As the T5 promoters are recognised by E. coli RNAP polymerase, this system can be used in most commonly available host strains. We used BL21 [58] for the work described here in combination with media based on that described by Studier for the expression of the Ncap proteins [59]. All Ncaps were expressed in soluble form and the purification procedure outlined above produced proteins which were >95% pure as exemplified for the Omicron variant (Figure 4, others shown in Supplementary Figure S4). This contrasted to previous reports in which recombinant SARS-CoV-2 Ncap was obtained as insoluble aggregates in E. coli requiring purification under denaturing conditions followed by refolding [13,38,60] or required fusion with maltose-binding protein to aid production of soluble material [61] followed by proteolysis of the fusion partner. Ncap and variants were obtained at yields of 7–10 mg or more of purified protein per g of cell mass from fermentations yielding 20–30 g of cells per litre of culture grown in modified Studier medium [59].

A differential ammonium sulfate precipitation (5–17% w/v) removed significant quantities of E. coli host cell proteins before further liquid chromatography (LC) steps. Further purification was carried out by immobilised metal ion affinity chromatography (IMAC) followed, in the case of the 6His-tagged proteins and cation exchange chromatography by elution with imidazole or salt gradients, respectively.

All proteins were shown to be free of significant nucleic acid contamination as shown by UV spectroscopy (Supplementary Figure S5). We noticed that Ncap proteins had a tendency to co-purify with nucleic acids as monitored by the samples’ A_{260 nm}/A_{280 nm} ratios. It was particularly important to wash the 6His-NCAP proteins bound to the IMAC column with sufficient high-salt buffer to remove the co-purifying nucleic acids, requiring up to 20 column volumes depending on the sample, or in the case of the native protein, using PEI precipitation for the same purpose. Mass spectrometry (electrospray) showed that each protein displayed the expected mass within experimental error (Supplementary Table S3).

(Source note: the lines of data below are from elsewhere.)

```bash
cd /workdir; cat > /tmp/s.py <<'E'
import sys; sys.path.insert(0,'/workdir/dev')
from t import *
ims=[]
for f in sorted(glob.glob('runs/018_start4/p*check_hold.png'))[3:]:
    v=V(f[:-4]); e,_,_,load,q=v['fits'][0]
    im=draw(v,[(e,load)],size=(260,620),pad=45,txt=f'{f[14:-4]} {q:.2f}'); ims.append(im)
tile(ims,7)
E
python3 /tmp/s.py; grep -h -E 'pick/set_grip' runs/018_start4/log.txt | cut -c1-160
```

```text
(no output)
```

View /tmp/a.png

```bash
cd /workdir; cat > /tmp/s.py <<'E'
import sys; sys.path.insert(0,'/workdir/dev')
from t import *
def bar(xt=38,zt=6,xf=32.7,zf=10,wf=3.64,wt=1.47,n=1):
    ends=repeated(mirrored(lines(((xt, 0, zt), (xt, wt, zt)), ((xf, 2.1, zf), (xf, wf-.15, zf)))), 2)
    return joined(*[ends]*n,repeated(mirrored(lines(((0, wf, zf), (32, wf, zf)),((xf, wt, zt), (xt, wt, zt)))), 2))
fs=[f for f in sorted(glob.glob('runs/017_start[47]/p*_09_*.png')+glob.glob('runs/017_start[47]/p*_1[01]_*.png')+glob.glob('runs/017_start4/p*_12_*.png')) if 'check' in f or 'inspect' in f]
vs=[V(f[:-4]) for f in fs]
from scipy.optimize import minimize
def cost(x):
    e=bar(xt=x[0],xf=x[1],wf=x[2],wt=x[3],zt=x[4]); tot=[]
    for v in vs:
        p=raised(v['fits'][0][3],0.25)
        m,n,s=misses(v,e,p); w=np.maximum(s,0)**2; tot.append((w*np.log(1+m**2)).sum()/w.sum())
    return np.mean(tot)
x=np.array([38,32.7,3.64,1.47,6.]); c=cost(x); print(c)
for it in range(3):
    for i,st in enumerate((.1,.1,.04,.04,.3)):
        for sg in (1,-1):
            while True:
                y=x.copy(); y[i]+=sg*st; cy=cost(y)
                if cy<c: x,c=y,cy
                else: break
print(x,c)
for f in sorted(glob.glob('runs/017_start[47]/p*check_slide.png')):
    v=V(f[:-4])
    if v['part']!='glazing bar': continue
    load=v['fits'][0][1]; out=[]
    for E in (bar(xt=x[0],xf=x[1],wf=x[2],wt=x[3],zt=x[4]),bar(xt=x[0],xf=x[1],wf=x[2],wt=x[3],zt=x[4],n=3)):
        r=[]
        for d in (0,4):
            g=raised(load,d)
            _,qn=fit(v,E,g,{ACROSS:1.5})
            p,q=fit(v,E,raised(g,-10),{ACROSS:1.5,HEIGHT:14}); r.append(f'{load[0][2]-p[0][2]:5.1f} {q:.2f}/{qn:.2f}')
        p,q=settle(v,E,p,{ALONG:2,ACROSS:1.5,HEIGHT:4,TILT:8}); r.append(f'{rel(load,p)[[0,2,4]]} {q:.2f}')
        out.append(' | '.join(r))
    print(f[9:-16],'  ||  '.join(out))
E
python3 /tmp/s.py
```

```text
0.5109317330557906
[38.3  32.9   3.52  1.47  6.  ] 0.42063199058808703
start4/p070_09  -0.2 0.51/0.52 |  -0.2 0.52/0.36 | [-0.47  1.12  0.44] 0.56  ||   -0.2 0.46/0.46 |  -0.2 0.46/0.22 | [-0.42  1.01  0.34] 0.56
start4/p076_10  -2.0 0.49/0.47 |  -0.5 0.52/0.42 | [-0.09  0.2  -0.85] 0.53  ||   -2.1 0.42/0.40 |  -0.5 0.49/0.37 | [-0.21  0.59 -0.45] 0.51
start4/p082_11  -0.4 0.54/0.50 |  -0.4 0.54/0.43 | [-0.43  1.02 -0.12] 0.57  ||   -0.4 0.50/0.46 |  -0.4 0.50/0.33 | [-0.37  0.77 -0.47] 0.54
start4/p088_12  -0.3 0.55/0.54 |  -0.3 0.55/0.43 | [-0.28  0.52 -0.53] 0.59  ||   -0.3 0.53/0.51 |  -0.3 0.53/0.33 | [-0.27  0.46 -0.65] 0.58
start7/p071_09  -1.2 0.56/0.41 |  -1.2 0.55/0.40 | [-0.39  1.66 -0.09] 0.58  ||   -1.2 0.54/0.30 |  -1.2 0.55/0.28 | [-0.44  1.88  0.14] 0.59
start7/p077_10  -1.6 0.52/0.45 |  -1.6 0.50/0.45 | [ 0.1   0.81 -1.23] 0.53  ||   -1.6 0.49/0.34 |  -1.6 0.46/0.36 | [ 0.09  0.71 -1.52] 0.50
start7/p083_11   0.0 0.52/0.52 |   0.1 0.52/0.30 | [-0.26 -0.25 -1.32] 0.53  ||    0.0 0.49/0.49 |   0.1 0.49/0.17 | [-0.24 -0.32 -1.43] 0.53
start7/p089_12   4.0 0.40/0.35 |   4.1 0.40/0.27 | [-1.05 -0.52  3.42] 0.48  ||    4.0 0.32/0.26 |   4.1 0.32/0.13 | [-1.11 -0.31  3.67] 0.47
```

As we required our Ncap proteins for immunological assays, we were keen to understand the level of purity obtained and gain insight into the nature of the inevitable contaminating E. coli proteins which would be present, albeit at low levels. Thus, a more detailed analysis of our 6His-tagged and untagged Ncap proteins was carried out to identify the contaminating bands that became apparent when purified samples were over-loaded on SDS–PAGE gels. Supplementary Figure S6 shows SDS–PAGE gels with overloaded purified samples. Minor bands with both higher and lower molecular weights than the main expected product were observed. However, when these bands were excised from the overloaded gels and subjected to proteomic analysis via tryptic digest with quantification estimated using intensity based absolute quantification (iBAQ) [62] all the contaminant bands appeared to have the recombinant nucleocapsid as their main constituent (>90% for all minor bands analysed). In both the untagged and tagged Ncap, the main band on the gel was comprised of over 97% recombinant Ncap as estimated by iBAQ. Human keratins, proteomic workflow contaminants, were also observed but were excluded from the analysis. The observation that the minor high-MW contaminants observed on SDS–PAGE at high loading levels also appeared to be composed mostly of Ncap could be explained by incomplete denaturation due to overloading. Alternatively, they could represent a very small fraction of the material that had undergone liquid-liquid phase separation and was resistant to SDS-denaturation.

The contaminants identified were all from E. coli BL21 with the most frequent/abundant being Elongation factor Tu (EF-Tu, UNIPROT accession number A0A140NCI6). This is not surprising as EF-Tu is the most highly expressed gene product in E. coli [63]. The next highest-level contaminant was an uncharacterised protein (A0A140SS81), followed by a Type VI secretion system effector (A0A140N758), and an alcohol dehydrogenase GroES domain protein (A0A140N870), transcriptional regulator LacI (A0A140NB96) which is encoded on the expression plasmid used in our work, methylmalonyl-CoA mutase (A0A140N835), sulfate ABC transporter (A0A140N7X7) and another transcriptional regulator, IclR (A0A140NF03). All contaminants over 0.1% are shown in Supplementary Figure S6.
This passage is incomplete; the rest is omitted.